The Difference Between Ragu and Bolognese: a Sausage Ragù

This sausage ragù makes me happy. Although it takes a bit of time to cook (60-90 minutes or so), it is done while alternating stirring the pot and sipping a glass of the wine I opened to make the sauce. But wait, you say, this recipe reads like a bolognese. What’s the difference between ragu and bolognese?

The ragù and bolognese Venn diagram is less controversial than the bonbon and chocolate truffle Venn diagram. Bolognese, or rather ragù alla bolognese, is a specific type of ragù. Typically it includes cooking a vegetable mixture (carrot, celery, onion) in pancetta fat and then sequentially adding ground meat (beef and pork), milk and white wine. Tomatoes may be included but do not play a prominent role in bolognese.

You can definitely see that my sausage ragù is inspired by bolognese. But it’s not bolognese.

I have omitted the pancetta, added garlic, subbed ground sausage and red wine, and given tomatoes a starring role. I hope you love it as much as my family does.

FAQs about this sausage ragù

What wine would you use in the ragù and drink alongside?

I would probably pick a red blend (a red “table” wine) or a Sangiovese.

Can I freeze this ragù?

Yes.

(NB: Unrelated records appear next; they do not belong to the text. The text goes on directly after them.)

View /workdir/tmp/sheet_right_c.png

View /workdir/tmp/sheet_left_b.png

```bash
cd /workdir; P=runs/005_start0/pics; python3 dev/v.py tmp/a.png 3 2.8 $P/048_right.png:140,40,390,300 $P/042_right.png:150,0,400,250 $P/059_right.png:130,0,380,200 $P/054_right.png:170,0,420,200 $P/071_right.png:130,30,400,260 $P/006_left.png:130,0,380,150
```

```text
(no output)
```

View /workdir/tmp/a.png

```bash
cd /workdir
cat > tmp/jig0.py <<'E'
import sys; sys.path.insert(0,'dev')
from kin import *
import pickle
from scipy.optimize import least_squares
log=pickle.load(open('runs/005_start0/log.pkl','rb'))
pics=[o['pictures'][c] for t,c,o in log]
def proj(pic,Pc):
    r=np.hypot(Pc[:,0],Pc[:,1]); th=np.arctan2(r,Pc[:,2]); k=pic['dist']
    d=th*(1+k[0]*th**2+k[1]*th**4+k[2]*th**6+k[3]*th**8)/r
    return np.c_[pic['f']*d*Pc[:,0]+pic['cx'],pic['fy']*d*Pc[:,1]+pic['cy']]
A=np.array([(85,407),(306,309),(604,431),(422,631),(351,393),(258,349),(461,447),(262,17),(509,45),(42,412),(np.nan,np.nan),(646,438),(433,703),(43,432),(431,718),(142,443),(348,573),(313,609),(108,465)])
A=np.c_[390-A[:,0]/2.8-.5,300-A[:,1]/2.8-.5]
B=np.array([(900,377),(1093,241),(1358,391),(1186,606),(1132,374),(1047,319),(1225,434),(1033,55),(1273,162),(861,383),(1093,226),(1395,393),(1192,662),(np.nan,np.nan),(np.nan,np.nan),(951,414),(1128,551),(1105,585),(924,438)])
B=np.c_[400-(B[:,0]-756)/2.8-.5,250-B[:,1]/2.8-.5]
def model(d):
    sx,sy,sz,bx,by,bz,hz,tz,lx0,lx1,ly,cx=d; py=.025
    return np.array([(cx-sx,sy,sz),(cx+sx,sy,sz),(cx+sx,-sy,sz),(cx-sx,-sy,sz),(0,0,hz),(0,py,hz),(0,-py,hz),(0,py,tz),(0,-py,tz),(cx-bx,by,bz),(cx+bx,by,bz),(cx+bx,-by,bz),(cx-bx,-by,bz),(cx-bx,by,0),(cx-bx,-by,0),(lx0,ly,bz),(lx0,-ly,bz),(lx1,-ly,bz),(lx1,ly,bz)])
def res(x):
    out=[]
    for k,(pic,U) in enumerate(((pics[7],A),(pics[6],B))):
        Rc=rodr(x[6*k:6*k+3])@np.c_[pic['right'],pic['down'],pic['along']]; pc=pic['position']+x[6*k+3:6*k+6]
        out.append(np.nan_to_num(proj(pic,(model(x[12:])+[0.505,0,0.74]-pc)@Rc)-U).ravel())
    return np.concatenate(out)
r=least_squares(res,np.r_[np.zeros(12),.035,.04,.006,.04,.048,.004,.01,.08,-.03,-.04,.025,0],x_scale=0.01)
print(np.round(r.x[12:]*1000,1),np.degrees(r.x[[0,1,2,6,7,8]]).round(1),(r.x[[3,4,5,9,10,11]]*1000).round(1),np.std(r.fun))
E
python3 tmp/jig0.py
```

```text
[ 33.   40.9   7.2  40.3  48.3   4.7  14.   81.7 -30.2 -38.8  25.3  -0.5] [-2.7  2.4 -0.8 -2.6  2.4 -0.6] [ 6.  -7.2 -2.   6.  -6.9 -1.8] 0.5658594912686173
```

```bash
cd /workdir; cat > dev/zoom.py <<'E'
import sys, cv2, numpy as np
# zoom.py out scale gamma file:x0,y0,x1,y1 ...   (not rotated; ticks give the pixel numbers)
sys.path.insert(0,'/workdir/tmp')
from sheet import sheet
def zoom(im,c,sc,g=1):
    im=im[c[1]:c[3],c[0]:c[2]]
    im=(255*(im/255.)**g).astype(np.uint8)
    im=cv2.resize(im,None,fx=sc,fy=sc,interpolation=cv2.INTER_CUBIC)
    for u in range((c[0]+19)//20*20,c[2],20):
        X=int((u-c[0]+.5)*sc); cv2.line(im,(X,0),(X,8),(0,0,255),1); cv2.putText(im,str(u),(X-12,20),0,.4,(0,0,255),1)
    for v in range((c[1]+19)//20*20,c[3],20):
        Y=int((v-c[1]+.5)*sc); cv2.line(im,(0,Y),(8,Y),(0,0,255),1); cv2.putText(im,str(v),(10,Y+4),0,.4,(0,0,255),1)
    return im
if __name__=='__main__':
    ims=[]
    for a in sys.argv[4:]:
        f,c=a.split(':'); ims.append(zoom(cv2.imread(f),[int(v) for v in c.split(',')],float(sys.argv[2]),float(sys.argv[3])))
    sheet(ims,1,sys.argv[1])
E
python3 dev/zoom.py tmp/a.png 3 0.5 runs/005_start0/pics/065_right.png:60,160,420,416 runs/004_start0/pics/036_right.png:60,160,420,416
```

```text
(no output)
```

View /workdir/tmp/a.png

The ragù freezes perfectly and can be defrosted on the stove top. This sauce works well in lasagna or a ziti bake.

Is this a good recipe for a beginner?

Yes! I included this in the “learning to cook” tab because there is nothing complicated about this meal. It just takes a bit of time.

linguine with sausage ragu on a plate and twirled around a fork

Sausage ragu

Author uglyducklingbakery


  • 1 tbsp olive oil
  • ½ cup onion
  • 1 stalk celery
  • 1 carrot
  • 1 clove garlic
  • 1 lb bulk sweet Italian sausage
  • 1 cup milk
  • 1 cup red wine
  • 28 oz (1 can) whole tomatoes
  • 1 tsp salt plus more to taste
  • ½ tsp nutmeg
  • parmesan cheese, grated for serving


  • Finely chop the onion, celery, carrot, and garlic. I find it simplest to use a food processor and pulse until you get a fine chop.
  • Add the olive oil to the pan and heat on medium low. Add the vegetables and cook until softened about 5 minutes.
  • Add the meat, breaking up into small pieces, and cook until no longer pink.
  • Add the milk and cook at a low simmer, stirring occasionally, until the milk has been absorbed.
  • Repeat with the wine (add and cook at a low simmer, stirring occasionally until absorbed).
  • Add the can of tomatoes (discard the basil, if your can has basil) and cover. Continue to cook at a low simmer for at least 30 minutes, stirring occasionally to break up the tomatoes.
  • If you are having this over pasta, boil a large pot of salted water and cook the pasta as directed to al dente.
  • When the pasta has cooked, drain and return it to the pot. Add as much sauce as desired to the cooked pasta and cook for an additional minute so the pasta absorbs some of the sauce.
  • Serve, top with parmesan cheese, and eat immediately.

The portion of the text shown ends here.